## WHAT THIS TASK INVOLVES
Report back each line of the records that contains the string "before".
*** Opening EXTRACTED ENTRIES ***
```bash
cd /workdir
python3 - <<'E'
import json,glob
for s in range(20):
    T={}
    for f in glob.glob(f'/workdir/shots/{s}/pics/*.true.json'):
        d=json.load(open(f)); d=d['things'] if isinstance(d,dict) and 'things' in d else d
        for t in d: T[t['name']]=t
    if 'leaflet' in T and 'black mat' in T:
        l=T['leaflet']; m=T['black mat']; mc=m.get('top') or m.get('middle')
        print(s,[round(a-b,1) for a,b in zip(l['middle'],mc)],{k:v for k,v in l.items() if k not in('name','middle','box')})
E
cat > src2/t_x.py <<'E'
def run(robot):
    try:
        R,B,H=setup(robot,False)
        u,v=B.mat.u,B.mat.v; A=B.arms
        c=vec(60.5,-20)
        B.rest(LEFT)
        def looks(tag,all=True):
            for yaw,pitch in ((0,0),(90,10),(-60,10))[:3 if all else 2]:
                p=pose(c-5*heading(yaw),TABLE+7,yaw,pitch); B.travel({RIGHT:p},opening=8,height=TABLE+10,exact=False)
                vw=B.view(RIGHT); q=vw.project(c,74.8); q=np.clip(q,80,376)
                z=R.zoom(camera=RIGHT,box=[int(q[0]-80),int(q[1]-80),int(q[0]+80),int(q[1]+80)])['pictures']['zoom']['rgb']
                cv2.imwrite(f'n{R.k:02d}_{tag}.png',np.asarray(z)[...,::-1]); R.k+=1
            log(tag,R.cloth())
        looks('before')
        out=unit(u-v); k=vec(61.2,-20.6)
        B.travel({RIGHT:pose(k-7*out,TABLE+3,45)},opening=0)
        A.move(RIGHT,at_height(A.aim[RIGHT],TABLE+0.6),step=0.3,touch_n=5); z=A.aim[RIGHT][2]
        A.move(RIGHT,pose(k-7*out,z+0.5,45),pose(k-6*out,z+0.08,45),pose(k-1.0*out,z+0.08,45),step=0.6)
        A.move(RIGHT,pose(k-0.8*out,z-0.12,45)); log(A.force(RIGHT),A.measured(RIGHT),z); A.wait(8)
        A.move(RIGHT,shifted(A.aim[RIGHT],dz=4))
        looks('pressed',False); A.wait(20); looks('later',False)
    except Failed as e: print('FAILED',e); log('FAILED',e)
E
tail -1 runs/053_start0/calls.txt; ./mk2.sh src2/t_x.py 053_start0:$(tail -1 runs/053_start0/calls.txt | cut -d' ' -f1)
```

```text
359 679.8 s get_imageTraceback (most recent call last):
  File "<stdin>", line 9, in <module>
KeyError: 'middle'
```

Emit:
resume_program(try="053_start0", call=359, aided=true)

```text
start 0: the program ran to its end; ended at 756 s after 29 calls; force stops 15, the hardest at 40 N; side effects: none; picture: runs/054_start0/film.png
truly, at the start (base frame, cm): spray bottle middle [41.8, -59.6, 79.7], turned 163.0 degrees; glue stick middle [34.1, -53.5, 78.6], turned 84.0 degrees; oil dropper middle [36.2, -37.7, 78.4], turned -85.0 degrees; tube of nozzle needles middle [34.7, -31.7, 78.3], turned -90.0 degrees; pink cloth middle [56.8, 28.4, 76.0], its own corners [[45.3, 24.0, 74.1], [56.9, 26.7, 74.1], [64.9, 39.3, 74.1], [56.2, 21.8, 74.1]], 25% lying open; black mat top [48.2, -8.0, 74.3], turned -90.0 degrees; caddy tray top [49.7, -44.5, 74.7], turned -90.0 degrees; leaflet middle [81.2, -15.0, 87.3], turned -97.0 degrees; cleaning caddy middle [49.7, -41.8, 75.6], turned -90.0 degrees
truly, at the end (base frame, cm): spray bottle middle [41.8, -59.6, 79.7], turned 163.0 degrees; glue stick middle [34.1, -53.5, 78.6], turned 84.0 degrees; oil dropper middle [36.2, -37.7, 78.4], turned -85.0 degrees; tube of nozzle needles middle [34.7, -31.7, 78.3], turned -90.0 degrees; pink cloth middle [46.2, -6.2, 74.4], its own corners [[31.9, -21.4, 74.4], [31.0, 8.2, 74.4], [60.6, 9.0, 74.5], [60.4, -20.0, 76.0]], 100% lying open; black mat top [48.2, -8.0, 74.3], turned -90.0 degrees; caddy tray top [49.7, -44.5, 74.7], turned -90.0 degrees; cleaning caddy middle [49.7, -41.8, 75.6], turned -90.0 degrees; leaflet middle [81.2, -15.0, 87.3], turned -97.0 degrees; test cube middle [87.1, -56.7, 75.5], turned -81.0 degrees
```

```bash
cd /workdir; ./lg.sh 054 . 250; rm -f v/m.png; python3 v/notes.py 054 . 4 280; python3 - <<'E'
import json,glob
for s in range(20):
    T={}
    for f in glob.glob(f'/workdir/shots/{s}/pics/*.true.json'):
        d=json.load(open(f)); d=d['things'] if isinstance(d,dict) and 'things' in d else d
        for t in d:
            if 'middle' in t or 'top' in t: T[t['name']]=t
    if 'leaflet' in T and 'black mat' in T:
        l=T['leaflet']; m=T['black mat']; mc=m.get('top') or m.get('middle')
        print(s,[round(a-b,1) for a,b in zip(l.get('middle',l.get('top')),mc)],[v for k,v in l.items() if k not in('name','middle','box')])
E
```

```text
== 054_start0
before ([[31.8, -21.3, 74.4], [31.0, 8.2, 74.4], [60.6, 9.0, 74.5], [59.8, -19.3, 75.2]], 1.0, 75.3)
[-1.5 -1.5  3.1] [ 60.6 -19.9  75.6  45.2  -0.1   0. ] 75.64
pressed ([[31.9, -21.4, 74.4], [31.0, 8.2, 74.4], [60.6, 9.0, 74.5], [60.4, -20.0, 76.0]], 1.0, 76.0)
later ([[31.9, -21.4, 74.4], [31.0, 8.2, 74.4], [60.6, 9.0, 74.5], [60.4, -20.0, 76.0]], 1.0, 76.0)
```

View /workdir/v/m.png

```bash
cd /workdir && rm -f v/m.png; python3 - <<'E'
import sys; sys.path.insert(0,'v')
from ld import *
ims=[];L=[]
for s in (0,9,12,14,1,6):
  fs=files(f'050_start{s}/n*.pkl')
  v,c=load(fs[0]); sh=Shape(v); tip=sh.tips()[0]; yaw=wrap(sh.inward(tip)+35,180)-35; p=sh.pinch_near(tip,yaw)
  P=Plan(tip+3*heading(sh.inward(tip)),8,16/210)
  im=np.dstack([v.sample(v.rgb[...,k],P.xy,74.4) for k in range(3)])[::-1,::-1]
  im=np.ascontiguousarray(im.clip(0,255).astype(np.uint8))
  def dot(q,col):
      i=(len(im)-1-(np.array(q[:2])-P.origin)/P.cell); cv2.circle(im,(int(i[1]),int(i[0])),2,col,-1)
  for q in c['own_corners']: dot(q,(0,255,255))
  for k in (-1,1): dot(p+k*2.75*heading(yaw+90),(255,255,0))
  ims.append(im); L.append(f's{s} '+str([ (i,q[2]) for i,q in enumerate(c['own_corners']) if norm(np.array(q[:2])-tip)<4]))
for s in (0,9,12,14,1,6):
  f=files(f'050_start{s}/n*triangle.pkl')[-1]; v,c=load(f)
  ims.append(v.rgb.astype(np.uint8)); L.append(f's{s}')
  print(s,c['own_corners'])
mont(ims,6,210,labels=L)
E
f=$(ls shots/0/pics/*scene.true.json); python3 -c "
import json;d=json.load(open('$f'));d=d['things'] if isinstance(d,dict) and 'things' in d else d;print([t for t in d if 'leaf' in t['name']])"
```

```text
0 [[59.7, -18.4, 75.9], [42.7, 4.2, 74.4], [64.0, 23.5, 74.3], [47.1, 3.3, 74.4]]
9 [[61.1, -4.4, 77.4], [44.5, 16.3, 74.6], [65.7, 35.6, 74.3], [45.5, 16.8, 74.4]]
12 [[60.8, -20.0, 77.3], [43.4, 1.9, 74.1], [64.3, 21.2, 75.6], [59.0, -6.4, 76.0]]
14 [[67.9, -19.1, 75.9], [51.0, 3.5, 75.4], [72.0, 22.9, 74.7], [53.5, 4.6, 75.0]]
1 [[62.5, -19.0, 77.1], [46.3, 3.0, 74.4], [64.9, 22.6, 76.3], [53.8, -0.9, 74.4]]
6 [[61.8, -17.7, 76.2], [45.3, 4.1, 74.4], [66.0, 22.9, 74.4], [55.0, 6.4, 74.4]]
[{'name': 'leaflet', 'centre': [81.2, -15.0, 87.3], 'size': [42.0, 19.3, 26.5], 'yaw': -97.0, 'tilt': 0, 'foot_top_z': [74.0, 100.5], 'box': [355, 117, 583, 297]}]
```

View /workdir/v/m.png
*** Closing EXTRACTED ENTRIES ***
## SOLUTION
        looks('before')
before ([[31.8, -21.3, 74.4], [31.0, 8.2, 74.4], [60.6, 9.0, 74.5], [59.8, -19.3, 75.2]], 1.0, 75.3)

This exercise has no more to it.